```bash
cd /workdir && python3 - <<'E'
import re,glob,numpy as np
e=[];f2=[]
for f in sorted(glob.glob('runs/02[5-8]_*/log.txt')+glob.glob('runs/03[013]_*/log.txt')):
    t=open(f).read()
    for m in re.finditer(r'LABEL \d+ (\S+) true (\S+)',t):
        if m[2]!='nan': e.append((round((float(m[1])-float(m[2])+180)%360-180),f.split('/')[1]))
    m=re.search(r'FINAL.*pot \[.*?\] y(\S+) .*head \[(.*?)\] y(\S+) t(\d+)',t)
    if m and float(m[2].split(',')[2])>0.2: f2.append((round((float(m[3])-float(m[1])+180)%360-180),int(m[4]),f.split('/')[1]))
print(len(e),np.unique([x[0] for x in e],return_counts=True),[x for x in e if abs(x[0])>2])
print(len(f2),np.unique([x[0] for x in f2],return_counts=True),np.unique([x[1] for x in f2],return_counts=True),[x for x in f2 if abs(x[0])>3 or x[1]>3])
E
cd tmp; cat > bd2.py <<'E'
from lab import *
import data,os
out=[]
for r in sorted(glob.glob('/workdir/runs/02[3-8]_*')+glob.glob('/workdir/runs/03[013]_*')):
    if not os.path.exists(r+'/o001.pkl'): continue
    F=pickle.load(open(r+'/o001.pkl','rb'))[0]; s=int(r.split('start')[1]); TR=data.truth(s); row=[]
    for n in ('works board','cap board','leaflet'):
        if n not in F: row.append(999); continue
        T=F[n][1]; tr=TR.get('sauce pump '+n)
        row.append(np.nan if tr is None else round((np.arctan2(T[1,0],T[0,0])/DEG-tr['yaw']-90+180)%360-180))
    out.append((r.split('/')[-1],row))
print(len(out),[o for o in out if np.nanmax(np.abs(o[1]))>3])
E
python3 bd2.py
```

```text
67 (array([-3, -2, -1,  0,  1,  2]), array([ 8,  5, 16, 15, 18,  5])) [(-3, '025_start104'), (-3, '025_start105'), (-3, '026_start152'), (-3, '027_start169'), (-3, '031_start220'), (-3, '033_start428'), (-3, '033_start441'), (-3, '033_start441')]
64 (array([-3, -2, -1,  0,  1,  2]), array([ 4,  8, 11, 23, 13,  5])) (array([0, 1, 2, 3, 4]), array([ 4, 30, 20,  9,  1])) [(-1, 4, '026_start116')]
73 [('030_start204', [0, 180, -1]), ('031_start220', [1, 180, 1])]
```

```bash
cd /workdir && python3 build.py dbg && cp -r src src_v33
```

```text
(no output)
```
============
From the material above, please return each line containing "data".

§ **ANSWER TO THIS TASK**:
import data,os
    F=pickle.load(open(r+'/o001.pkl','rb'))[0]; s=int(r.split('start')[1]); TR=data.truth(s); row=[]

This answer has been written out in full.